Bluey's birds - 3 Petroica, Grey Wongs, Tawny HE's etc

To: Birding-Aus <>
Subject: Bluey's birds - 3 Petroica, Grey Wongs, Tawny HE's etc
From: "Evan Beaver" <>
Date: Mon, 11 Sep 2006 07:22:18 +1000
Despite (or perhaps because of) some feral Blue Mountains weather a
memorable days birding was had with Graham Turner. It did snow at one stage,
ableit briefly. A late start at a little pocket of rain forest near Blaxland
yeilded Golden Whistler, Pards, Variegated FW and the ubiquitous (at this
time of year) grey fantails. These were seen all day imitating various more
interesting birds. They have such a knack of making eyecatching movements.

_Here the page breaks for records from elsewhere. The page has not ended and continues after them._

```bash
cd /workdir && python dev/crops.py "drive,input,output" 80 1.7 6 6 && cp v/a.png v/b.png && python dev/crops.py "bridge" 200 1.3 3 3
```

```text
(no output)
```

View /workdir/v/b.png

Pushing on through the rain we had coffee at Katoomba (clearly not true
Twitchers) before heading out to observe a Grey Currawong on the nest,
thanks entirely to Carol Proberts' tireless work up the hill. Thanks for the
tip off Carol. The nest is largish, big enough for a currawong to sit all
the way in with just a tail feather poking out. It was ~14m up, made mostly
of sticks and moss and appeared to be in the same tree as they nested in
last year (there was a nest that matched the description +1 year of weather
in the lower branches). Excellent views were had on the nest and forraging
on the ground. They are quite different from the Pied Wong in both behaviour
and appearance. The most striking features for me were the longer thinner
bill in the Grey, and gait while walking on the ground.

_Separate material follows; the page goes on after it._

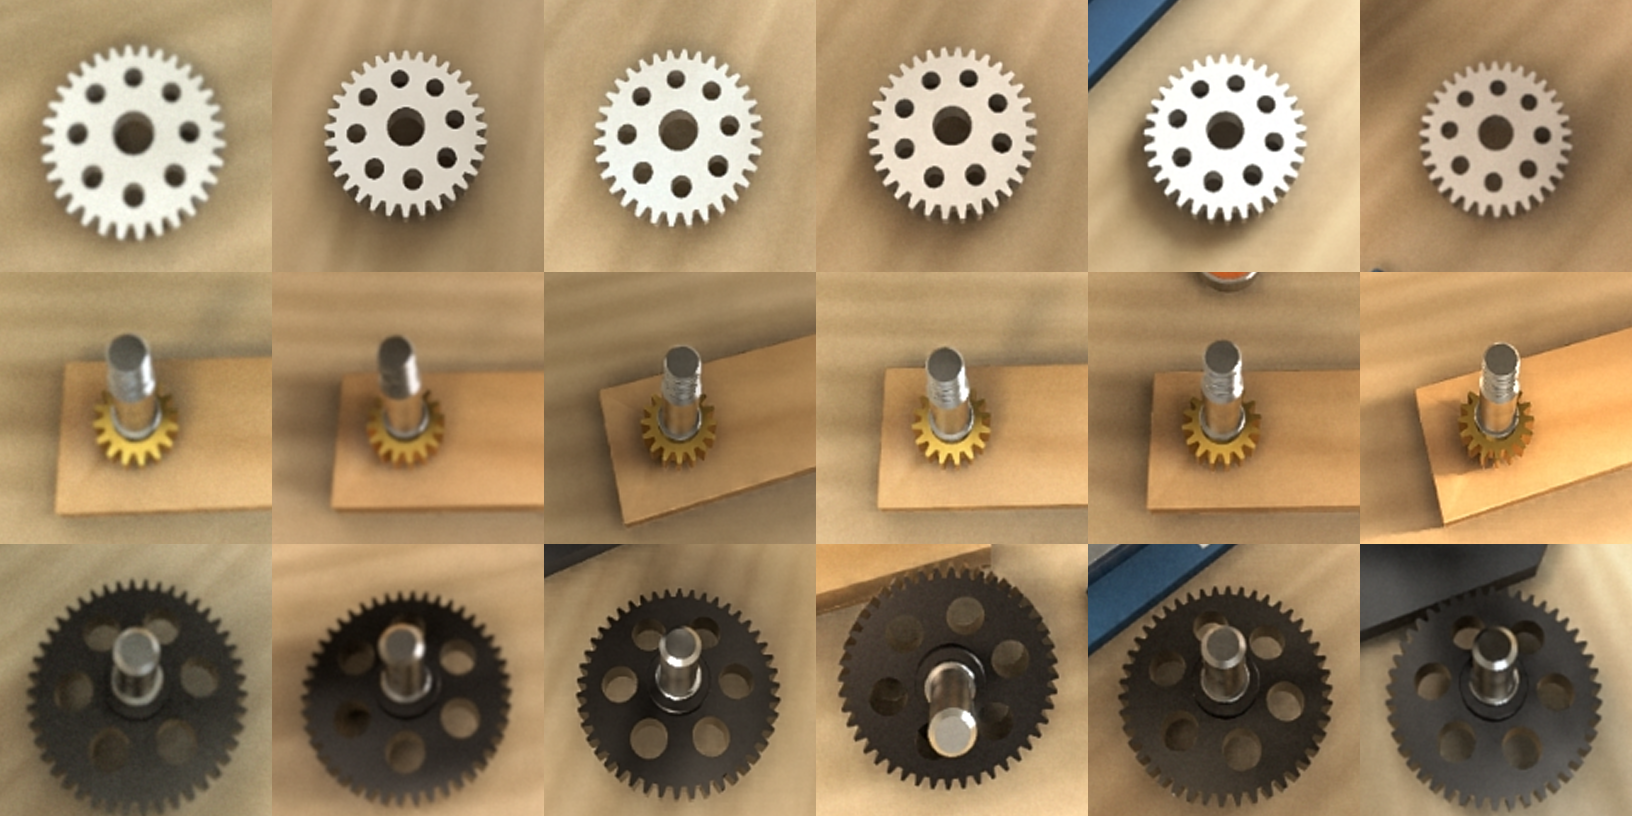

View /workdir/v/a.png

Next we drove down into the Megalong looking for Robins. To start off things
looked pretty grim, it was quiet and very wet. A flash of blue changed
things for the better; excellent views of the first Sacred KF for the
season. Further up the road in the paddocks I caught a flash of something
robin sized, then a better look as it landed on the fence next to us. A male
Flame Robin in excellent plumage, almost iridiscent. My, aren't we lucky,
we thought, before realising there were 3 other males and a couple of
females roaming in the paddocks behind them. A great way to get a new bird.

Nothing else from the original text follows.